La historia
Nos unimos como comunidad tras aprender de diferentes ancianos, tradiciones y culturas, con el deseo de cuidar un pedazo de Pachamama ( Madre Tierra en quechua ) de una manera diferente. Como miembros de una ecocomunidad intencional, pudimos experimentar y aprender. Fundamos una Escuela de Naturaleza con maestros formados en las pedagogías Montessori y Waldorf para niños de hasta 14 años, la primera de su tipo en Italia. Fue un gran éxito y muchas escuelas acudieron a nosotros en busca de formación e inspiración. Enseñamos a personas de todas las edades sobre estilos de vida alternativos, educación y medicina.
Pudimos presenciar el verdadero poder de las personas jóvenes de espíritu a quienes se les enseña felicidad, consciencia y libertad de manera responsable. Por eso creemos que, en el entorno adecuado, con los mejores maestros y una confianza mutua total, podemos marcar la diferencia en la vida de los demás, así como en la nuestra.

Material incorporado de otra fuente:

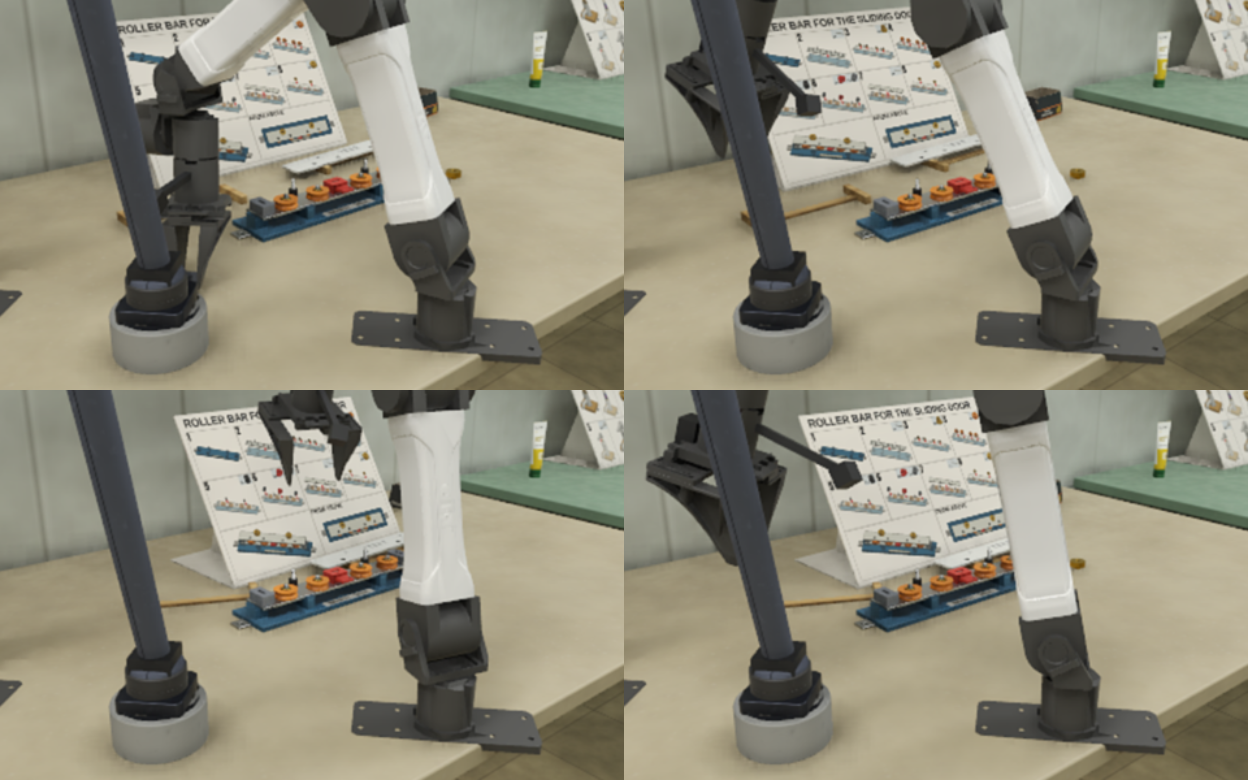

De Pushpa, nuestra directora:
A lo largo de los años, tuve la oportunidad de conocer varias escuelas diferentes. Entre ellas, una horrible escuela primaria en París donde nos obligaban a los niños a comernos toda la comida (por suerte, eso no duró mucho), la Escuela Osho en Pune y una pequeña escuela rural en medio de la Toscana, a la que viajaba con mi hermano en nuestro poni.
Retuve el 100% del conocimiento que me transmitieron. Y me acompañará para siempre. ¿Qué tenía de diferente este tipo de educación? Aprendía por transmisión , conectando con mis maestros a un nivel más profundo, sintiendo su sabiduría en acción y aplicándola yo mismo.
Pero, ¿quiénes fueron mis verdaderos maestros? ¿Quién me enseñó a vivir? Fue mi abuela quien me llevaba a visitar tumbas etruscas o ruinas romanas, quien me hablaba de personajes importantes de la historia para que algún día pudiera escribir la mía, y quien me enseñó a escuchar los sonidos y silencios de la naturaleza. También fue Olema, nuestra vecina agricultora. Pasé los días con ella desde muy pequeña y aprendí sobre hierbas medicinales, a recolectar setas, a cuidar animales y a ordeñar vacas, la sana cocina toscana y a hornear pan, a podar olivos y viñedos, a cultivar hortalizas y a controlar las plagas.
A los 19 años lo tenía muy claro. No iba a vivir en un núcleo familiar típico, sino que iba a crear mi propia comunidad y fundar escuelas.
Contra todo pronóstico y a pesar de quienes me desanimaban diciendo que era imposible, diez años después, a los veintinueve años, dirigía una pequeña aldea con un grupo fantástico de personas en una finca de 300 hectáreas que había comprado un amigo que adoraba la idea y la pasión que impulsaban nuestro proyecto. Renovamos toda la finca mientras gestionábamos un negocio de hostelería, una granja biodinámica, el molino, la herboristería y… una escuela .
Estaba viviendo mi sueño, y nuestra escuela se convirtió en una de las mayores iniciativas de educación en casa de Italia. La " Scuola Della Natura " se convirtió en pionera y en un ejemplo para muchas otras escuelas en casa que prosperaban en todo el país.
Cuando esta experiencia llegó a su fin, después de 17 años, mi esposo y yo, junto con otros maestros, pusimos nuestros corazones y mentes en una nueva escuela que acogería a cientos de personas para aprender a través de la experiencia, en profunda conexión con la Tierra y entre sí, empoderando a los individuos para elegir su propia vida como seres libres y ser parte de un colectivo.